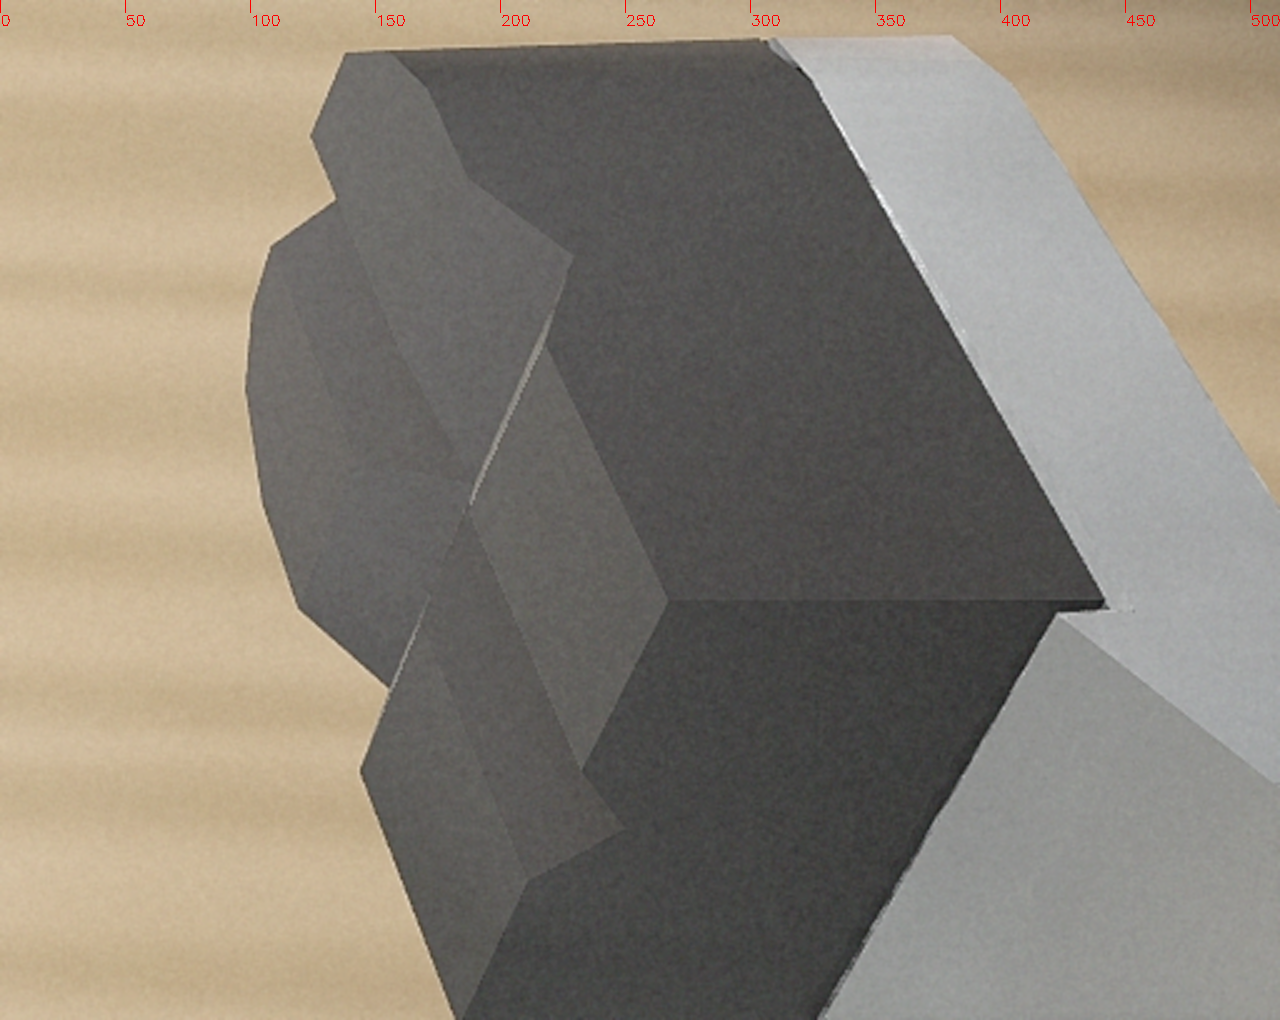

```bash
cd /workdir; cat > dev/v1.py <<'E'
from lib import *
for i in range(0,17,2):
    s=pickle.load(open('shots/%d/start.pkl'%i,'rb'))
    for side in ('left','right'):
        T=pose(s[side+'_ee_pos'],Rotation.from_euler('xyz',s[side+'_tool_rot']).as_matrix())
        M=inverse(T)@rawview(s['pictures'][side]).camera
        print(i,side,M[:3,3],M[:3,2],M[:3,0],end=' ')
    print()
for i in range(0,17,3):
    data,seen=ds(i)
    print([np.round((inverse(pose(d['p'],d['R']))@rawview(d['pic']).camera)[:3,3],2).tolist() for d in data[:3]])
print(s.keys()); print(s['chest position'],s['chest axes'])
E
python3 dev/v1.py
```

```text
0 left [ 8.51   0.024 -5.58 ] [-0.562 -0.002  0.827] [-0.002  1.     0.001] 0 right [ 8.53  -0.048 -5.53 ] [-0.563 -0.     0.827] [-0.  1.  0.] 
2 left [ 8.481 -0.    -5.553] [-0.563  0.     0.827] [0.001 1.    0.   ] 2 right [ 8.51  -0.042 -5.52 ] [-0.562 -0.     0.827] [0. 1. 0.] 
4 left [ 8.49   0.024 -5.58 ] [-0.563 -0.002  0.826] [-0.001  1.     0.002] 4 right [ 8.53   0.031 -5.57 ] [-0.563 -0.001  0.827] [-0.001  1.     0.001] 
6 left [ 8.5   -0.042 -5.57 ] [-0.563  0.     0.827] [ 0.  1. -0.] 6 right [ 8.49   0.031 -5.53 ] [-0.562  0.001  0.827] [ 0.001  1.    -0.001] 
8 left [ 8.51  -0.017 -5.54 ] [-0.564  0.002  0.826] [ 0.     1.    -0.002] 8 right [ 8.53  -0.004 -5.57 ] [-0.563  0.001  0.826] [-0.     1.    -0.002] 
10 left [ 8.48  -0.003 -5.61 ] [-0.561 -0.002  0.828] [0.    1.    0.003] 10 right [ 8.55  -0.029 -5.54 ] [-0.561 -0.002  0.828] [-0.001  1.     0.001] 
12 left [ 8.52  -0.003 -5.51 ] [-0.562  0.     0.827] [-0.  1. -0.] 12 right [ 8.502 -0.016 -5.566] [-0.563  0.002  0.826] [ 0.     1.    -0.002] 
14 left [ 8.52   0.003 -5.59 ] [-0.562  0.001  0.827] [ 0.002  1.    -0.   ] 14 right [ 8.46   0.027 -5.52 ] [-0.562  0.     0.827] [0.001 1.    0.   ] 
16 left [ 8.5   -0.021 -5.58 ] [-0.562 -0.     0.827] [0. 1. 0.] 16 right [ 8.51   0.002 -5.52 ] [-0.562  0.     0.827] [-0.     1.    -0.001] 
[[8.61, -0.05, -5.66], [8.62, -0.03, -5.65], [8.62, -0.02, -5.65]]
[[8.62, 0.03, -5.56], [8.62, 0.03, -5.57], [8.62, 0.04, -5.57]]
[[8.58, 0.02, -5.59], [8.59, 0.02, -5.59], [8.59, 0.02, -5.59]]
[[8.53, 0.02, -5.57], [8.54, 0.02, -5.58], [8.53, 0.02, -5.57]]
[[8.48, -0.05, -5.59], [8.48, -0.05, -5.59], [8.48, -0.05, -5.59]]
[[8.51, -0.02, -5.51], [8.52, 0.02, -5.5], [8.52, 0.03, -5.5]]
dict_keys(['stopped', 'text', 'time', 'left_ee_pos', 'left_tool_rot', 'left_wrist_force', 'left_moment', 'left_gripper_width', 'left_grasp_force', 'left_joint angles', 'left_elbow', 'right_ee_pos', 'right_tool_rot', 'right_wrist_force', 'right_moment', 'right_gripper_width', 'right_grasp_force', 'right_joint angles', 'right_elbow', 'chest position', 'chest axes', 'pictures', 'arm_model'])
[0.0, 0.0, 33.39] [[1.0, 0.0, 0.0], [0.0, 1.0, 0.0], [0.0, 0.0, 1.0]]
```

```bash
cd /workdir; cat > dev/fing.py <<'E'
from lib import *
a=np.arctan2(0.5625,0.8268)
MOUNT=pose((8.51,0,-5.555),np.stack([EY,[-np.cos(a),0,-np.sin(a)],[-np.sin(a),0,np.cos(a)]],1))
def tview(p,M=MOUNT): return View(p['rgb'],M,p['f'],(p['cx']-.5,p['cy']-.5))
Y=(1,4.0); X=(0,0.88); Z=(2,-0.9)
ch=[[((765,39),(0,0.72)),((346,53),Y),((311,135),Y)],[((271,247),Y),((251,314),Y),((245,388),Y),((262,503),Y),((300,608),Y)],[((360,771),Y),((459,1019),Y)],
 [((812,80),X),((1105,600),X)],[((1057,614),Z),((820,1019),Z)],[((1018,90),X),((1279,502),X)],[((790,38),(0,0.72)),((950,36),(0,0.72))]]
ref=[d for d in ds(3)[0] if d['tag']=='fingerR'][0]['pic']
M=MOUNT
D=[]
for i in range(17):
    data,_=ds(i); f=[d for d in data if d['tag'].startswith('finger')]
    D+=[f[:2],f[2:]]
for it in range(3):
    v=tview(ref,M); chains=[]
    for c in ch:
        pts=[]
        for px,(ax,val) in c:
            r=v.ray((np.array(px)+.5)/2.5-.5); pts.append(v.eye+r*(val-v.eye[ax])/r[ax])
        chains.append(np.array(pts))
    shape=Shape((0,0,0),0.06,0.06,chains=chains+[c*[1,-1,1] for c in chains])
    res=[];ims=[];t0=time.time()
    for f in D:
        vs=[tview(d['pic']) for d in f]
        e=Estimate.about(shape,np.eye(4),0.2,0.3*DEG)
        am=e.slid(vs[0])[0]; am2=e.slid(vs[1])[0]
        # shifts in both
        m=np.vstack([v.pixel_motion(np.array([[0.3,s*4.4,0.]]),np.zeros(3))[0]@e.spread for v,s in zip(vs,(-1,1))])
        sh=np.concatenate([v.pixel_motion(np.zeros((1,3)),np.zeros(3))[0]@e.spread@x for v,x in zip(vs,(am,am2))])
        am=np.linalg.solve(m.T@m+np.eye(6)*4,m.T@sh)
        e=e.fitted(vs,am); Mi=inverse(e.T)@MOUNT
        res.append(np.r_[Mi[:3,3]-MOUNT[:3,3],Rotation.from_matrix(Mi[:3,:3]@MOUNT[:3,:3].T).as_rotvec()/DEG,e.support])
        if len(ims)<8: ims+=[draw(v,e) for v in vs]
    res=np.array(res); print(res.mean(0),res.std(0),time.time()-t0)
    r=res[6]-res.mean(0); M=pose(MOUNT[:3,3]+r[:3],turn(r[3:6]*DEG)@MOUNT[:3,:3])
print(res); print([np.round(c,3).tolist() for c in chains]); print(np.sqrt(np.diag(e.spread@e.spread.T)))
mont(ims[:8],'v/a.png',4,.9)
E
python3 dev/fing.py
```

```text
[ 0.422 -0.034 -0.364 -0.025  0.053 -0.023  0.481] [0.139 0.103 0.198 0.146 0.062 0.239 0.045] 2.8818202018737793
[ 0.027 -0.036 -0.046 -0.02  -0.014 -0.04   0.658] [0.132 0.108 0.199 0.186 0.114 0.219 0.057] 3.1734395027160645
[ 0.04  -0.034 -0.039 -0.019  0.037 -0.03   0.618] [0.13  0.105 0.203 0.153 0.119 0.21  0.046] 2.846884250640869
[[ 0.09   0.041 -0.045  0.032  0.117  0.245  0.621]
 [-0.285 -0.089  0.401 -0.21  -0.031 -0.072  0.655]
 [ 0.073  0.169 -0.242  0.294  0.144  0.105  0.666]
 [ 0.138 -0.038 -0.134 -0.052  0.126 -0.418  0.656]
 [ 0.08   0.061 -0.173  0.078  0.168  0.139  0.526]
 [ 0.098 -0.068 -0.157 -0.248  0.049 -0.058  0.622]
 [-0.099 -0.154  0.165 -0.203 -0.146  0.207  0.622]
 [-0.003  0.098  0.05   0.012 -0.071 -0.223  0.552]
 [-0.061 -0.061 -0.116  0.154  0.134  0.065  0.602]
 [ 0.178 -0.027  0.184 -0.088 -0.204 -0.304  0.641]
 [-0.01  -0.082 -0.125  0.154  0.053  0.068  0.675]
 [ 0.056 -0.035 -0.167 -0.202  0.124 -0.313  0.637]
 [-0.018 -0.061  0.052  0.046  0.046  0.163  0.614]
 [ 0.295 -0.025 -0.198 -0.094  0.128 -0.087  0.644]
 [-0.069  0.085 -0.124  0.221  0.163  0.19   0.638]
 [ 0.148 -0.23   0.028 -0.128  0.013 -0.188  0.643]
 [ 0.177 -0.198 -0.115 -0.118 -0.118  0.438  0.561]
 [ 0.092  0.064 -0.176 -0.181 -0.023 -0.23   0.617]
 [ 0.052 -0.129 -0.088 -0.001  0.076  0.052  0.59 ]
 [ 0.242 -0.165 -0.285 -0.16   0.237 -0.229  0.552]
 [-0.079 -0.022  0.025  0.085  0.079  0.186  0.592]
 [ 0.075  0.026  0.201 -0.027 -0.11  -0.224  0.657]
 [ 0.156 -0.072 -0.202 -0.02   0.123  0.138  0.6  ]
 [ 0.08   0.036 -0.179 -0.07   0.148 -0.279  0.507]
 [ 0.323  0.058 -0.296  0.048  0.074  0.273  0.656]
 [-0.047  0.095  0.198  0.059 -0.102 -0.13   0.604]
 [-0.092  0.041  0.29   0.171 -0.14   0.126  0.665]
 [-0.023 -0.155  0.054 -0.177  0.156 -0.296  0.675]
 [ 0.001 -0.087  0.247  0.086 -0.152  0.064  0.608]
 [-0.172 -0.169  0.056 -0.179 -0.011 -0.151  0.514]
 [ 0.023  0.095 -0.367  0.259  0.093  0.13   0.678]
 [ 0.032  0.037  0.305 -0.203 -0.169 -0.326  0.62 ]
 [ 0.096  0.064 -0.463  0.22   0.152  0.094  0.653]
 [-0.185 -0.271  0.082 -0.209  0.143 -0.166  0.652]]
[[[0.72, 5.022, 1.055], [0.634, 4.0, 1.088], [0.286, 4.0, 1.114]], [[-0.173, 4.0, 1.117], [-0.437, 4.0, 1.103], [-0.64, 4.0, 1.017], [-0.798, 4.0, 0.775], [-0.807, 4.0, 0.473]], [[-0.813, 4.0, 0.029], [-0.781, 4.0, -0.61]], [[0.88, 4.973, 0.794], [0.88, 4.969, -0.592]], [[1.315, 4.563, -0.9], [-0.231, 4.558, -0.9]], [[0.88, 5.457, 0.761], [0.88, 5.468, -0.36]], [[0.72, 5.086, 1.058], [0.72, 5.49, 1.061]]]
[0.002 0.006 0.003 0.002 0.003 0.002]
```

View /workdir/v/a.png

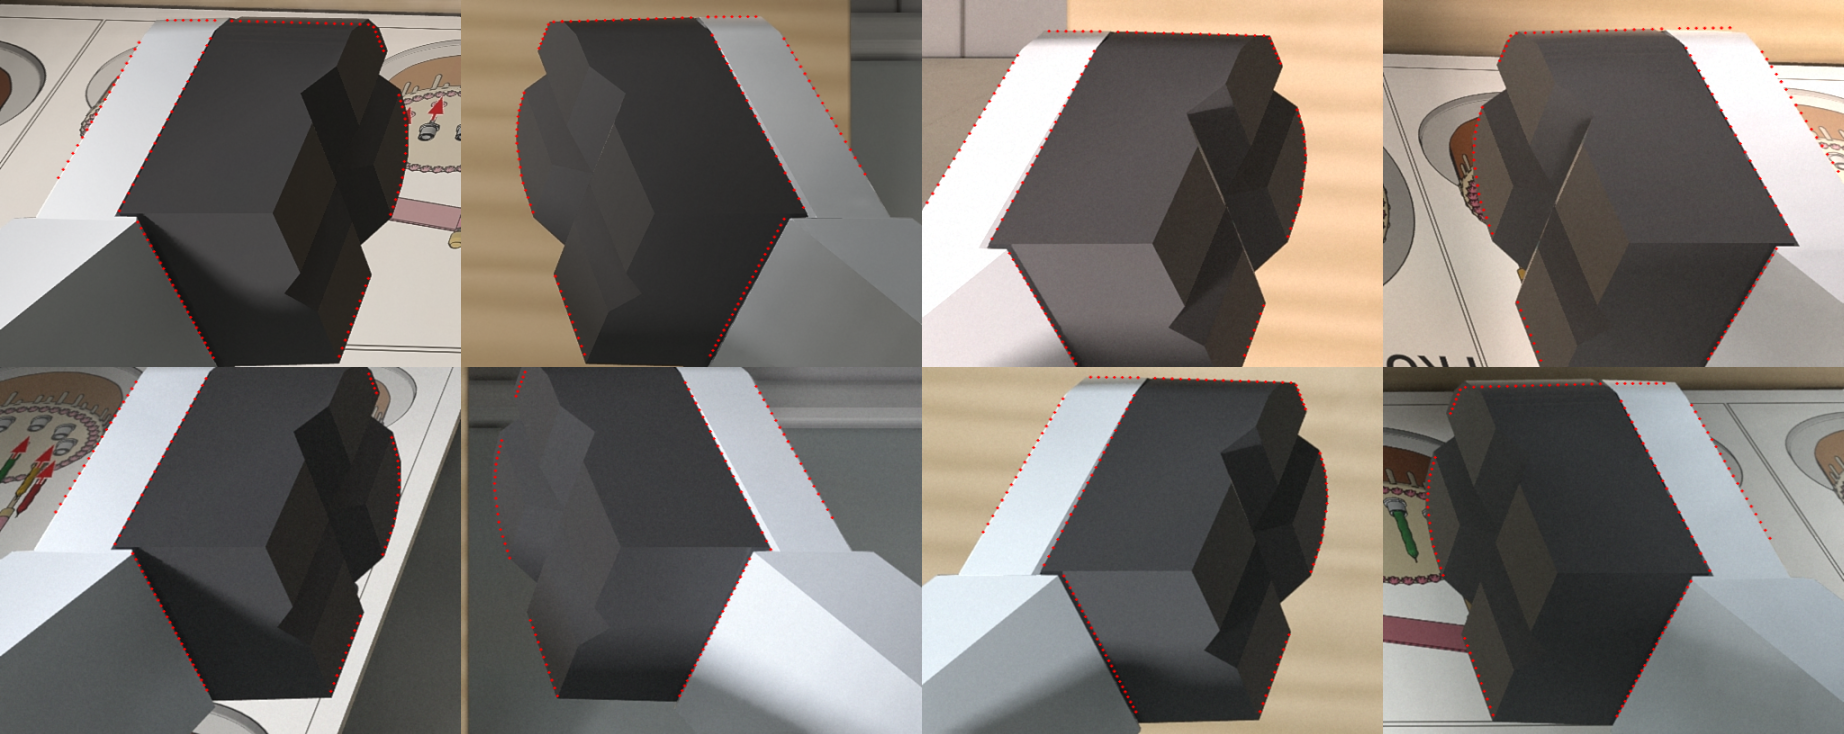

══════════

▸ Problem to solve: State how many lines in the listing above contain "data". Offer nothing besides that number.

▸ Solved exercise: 3